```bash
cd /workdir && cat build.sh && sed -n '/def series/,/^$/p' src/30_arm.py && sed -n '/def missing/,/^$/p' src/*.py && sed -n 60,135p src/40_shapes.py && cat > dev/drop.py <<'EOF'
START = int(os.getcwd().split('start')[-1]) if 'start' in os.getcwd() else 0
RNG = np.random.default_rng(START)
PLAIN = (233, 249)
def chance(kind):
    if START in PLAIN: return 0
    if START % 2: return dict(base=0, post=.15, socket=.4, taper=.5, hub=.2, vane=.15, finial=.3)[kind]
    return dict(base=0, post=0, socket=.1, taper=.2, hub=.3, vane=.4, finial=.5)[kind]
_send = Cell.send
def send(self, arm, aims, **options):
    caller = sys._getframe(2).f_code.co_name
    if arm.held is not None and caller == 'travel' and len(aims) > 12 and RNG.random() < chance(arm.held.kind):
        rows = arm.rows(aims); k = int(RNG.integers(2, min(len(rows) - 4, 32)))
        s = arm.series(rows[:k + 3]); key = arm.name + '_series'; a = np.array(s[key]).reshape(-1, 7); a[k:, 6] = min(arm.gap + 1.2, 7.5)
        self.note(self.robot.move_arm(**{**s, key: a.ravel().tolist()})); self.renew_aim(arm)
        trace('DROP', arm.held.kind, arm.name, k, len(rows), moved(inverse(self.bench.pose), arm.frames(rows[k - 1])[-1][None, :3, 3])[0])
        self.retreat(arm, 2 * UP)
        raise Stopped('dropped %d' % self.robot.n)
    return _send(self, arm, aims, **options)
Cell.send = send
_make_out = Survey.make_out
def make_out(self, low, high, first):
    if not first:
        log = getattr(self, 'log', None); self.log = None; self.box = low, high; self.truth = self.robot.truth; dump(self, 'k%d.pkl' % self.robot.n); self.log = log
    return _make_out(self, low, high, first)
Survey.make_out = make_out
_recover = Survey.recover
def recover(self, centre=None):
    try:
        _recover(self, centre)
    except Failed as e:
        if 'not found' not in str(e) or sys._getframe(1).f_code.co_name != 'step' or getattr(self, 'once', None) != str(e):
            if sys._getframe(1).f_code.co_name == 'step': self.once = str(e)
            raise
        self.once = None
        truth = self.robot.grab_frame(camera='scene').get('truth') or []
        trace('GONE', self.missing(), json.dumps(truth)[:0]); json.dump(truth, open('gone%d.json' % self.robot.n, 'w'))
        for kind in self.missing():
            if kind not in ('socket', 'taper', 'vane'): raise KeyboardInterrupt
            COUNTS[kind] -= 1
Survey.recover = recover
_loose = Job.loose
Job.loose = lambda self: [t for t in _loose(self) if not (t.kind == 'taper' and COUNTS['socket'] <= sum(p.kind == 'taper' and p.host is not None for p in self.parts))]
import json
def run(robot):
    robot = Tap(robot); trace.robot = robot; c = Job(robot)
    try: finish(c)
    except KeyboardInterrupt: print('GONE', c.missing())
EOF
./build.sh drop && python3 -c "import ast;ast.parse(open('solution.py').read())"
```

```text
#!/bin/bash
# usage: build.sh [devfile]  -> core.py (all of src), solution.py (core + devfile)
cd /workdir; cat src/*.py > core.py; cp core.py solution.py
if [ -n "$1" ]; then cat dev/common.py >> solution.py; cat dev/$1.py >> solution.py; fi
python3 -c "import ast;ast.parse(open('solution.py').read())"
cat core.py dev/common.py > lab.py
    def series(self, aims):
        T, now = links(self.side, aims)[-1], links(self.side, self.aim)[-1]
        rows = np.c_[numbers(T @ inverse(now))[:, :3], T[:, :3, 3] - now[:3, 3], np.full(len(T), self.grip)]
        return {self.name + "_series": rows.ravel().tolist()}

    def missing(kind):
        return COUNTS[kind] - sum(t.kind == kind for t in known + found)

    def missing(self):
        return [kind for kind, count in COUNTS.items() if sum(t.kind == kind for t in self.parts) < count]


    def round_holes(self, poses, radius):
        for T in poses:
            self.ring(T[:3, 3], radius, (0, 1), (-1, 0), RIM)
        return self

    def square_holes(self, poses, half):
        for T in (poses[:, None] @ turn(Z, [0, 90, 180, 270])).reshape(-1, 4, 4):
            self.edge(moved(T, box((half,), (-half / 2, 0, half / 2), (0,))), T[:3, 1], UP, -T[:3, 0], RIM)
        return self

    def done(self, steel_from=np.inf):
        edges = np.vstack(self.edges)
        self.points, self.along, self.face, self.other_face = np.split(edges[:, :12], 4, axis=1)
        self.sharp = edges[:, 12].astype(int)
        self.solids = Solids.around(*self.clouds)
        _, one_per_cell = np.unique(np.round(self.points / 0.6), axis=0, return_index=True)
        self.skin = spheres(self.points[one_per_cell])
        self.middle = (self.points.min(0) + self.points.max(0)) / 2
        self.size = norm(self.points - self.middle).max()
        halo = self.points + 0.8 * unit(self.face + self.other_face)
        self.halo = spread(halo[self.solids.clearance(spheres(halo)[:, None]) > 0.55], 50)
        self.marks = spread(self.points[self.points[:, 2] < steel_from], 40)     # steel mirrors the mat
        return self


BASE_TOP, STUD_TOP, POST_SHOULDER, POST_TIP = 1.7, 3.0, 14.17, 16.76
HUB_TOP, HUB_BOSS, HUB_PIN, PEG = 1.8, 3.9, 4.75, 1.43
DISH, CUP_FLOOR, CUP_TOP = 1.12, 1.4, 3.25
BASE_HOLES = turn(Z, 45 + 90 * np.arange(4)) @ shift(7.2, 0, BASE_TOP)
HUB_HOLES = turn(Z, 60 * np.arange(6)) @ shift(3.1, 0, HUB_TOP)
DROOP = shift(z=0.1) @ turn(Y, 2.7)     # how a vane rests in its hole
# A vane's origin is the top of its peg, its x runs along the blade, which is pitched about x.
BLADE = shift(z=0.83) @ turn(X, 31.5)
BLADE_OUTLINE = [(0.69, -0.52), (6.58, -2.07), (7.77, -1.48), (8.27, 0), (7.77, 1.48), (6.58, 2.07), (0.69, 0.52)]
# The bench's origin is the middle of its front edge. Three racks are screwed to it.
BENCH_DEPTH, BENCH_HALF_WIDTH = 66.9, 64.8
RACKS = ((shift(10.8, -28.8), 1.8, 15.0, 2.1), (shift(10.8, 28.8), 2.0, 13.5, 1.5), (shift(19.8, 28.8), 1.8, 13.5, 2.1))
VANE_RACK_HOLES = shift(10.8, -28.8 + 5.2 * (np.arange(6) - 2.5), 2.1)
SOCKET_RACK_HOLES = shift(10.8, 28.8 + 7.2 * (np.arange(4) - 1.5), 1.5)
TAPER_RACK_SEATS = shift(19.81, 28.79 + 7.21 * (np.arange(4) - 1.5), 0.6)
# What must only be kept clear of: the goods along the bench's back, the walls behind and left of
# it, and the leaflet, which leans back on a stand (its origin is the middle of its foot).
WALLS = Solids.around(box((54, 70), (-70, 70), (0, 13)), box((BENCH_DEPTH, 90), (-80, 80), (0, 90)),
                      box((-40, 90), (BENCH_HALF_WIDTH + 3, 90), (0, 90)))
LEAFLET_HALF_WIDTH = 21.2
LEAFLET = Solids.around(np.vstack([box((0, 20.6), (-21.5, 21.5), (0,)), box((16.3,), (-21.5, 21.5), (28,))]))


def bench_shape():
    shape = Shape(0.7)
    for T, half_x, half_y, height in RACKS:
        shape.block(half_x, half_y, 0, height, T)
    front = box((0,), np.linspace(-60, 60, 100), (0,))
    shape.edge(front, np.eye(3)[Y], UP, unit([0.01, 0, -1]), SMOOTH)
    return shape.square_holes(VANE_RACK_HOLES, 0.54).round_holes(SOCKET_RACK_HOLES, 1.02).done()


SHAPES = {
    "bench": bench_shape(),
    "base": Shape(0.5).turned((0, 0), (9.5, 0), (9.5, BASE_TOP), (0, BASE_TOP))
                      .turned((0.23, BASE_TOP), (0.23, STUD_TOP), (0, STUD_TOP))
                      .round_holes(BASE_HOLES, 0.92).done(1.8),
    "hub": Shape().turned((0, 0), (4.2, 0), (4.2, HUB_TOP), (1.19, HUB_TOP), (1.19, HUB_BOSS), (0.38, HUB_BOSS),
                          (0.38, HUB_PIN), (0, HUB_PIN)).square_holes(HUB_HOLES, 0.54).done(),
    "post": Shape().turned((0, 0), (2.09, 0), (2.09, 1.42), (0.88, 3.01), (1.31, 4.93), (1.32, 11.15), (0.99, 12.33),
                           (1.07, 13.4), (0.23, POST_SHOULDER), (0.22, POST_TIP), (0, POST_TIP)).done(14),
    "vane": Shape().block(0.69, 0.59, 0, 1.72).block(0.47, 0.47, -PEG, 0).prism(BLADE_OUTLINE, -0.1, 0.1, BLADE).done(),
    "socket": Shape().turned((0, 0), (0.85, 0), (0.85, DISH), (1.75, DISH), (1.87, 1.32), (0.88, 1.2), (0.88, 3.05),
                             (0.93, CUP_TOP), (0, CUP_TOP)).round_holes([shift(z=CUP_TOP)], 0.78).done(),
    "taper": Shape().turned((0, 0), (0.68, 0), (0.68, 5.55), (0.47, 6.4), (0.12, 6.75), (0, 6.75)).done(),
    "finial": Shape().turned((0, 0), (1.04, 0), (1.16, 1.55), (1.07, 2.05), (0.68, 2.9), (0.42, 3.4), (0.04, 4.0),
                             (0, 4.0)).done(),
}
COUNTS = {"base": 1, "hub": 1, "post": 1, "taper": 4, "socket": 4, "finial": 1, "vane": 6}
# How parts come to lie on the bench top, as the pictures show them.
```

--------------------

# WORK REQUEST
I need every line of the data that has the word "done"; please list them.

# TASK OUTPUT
    def done(self, steel_from=np.inf):
    return shape.square_holes(VANE_RACK_HOLES, 0.54).round_holes(SOCKET_RACK_HOLES, 1.02).done()
                      .round_holes(BASE_HOLES, 0.92).done(1.8),
                          (0.38, HUB_PIN), (0, HUB_PIN)).square_holes(HUB_HOLES, 0.54).done(),
                           (1.07, 13.4), (0.23, POST_SHOULDER), (0.22, POST_TIP), (0, POST_TIP)).done(14),
    "vane": Shape().block(0.69, 0.59, 0, 1.72).block(0.47, 0.47, -PEG, 0).prism(BLADE_OUTLINE, -0.1, 0.1, BLADE).done(),
                             (0.93, CUP_TOP), (0, CUP_TOP)).round_holes([shift(z=CUP_TOP)], 0.78).done(),
    "taper": Shape().turned((0, 0), (0.68, 0), (0.68, 5.55), (0.47, 6.4), (0.12, 6.75), (0, 6.75)).done(),
                             (0, 4.0)).done(),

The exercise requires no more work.